Dopiero gdy konsumenci zaczęli na dobre z nich korzystać, okazało się, że kolejne dotyczące tego przepowiednie analityków można włożyć między bajki.
Oczywiście zapewne znajdą się tacy, dla których tablet wystarczy jako jedyny (z reguły obok smartfona) łącznik ze światem, oczywiście za pośrednictwem internetu. Jednak dla większości będzie on służył do zupełnie innych czynności. To dla stacjonarnego komputera czy laptopa pozostanie zarezerwowane pisanie większych dokumentów – nawet tablet z dołączoną klawiaturą nie będzie dość wygodny.
Jednak tablety mimo wszystko rewolucjonizują podejście. Wystarczy wymienić cyfrowe wersje gazet – do ich czytania są doskonałe. Podobnie do e-booków – mogą być świetnym zamiennikiem standardowych czytników. W tym przypadku tablety przegrywają jednak choć długością pracy na jednym ładowaniu baterii – czytniki są jak dotąd pod tym względem bezkonkurencyjne.

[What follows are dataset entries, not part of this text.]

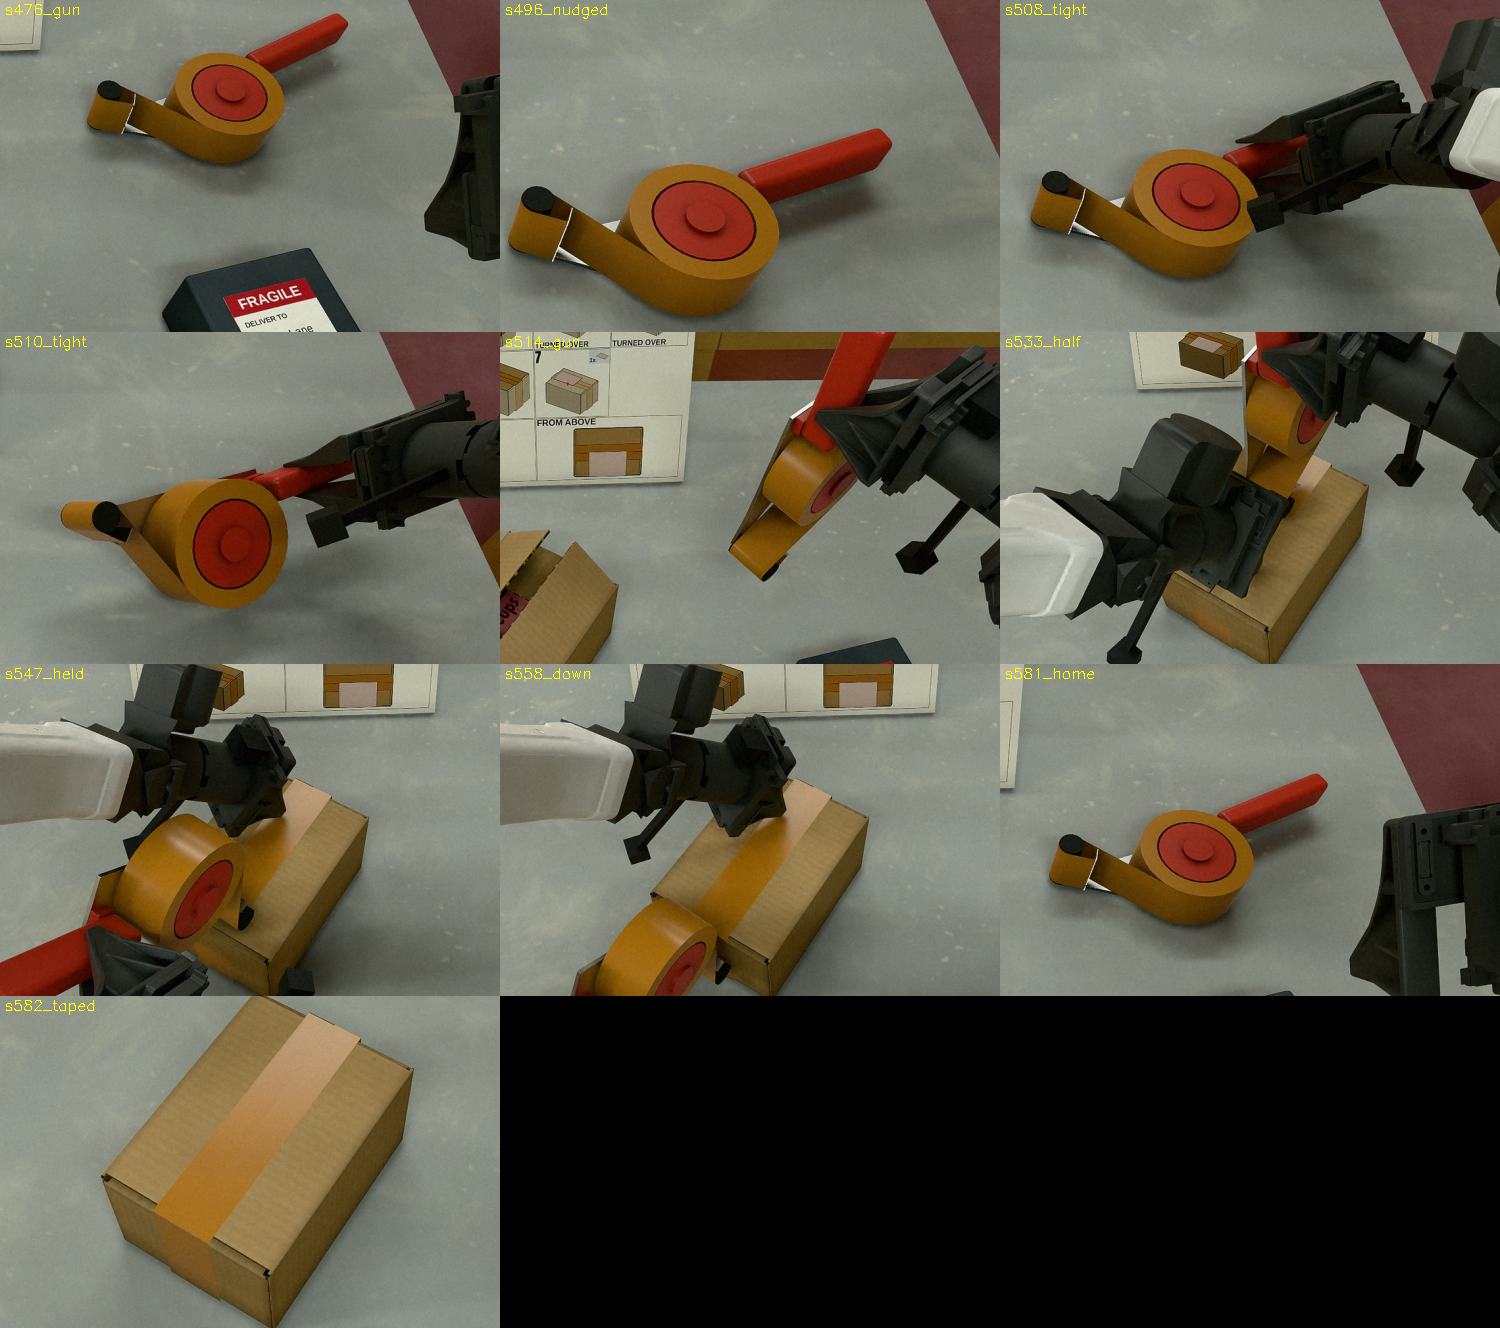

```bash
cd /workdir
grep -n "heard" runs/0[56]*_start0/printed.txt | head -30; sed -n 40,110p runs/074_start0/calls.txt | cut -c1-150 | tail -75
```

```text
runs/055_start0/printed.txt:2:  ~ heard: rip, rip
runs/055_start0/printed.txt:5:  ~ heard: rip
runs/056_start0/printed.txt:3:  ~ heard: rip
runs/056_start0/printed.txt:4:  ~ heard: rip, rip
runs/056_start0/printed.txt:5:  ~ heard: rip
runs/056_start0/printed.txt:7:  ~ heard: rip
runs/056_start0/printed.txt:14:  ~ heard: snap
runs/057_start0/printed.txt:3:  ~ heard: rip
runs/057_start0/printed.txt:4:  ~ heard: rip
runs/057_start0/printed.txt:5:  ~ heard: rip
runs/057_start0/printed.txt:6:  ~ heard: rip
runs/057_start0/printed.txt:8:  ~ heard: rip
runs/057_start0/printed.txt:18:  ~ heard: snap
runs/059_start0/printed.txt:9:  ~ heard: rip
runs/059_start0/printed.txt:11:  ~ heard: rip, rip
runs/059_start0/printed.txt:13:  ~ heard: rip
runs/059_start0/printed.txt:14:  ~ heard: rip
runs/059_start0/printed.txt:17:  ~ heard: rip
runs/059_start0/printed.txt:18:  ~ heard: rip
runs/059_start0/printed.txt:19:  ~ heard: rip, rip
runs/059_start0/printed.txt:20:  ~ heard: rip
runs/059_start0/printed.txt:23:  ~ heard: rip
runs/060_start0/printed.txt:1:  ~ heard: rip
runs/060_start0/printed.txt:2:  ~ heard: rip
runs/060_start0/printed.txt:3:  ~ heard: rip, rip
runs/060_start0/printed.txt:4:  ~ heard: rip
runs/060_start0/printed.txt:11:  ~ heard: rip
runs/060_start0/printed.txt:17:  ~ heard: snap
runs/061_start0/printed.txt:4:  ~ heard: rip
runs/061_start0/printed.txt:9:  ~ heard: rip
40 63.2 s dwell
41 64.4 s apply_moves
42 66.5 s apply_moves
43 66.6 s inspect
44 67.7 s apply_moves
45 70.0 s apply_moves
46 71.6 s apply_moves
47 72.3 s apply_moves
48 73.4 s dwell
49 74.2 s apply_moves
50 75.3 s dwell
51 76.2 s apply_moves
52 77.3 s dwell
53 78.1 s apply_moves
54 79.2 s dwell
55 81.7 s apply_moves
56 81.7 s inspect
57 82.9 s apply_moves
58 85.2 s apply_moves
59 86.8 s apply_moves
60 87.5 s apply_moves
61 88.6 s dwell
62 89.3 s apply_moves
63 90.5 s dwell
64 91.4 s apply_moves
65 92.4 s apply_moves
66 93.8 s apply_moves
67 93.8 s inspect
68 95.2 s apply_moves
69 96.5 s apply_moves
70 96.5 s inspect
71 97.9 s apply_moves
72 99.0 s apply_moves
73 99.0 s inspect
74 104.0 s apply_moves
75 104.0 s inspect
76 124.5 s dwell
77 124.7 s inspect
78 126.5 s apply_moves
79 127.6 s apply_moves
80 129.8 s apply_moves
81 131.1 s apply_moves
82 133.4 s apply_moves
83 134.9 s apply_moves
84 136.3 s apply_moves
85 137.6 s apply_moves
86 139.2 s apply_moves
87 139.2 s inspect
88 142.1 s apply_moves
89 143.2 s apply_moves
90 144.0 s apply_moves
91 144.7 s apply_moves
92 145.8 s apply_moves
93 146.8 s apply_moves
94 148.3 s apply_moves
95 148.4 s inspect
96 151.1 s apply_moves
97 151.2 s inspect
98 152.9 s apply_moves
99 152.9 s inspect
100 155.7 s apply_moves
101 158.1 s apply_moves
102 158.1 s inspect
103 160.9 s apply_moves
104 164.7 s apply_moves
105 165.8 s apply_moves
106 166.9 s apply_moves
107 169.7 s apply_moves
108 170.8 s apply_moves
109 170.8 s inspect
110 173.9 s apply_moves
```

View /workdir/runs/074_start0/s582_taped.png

Tablety mają też ogromne plusy choćby w podróży czy jako zamiennik samochodowej nawigacji. Rośnie także grupa zwolenników robienia za ich pośrednictwem zakupów – można się do tego zabrać w dowolnym momencie nawet w pociągu czy autobusie, kiedy to zazwyczaj w końcu jest na to czas. W Polsce rynek nie jest jeszcze ogromny, ale w USA czy także w południowej Europie zwolenników mobilnych zakupów przybywa rekordowo szybko.
Prognozy dotyczące polskiego rynku także dla ich producentów są pozytywne, co dodatkowo cieszy krajowe firmy. Marki Prestigio czy Goclever mają już na rynku silną pozycję – z globalnymi potentatami wygrywają zazwyczaj po prostu bardziej przystępnymi cenami.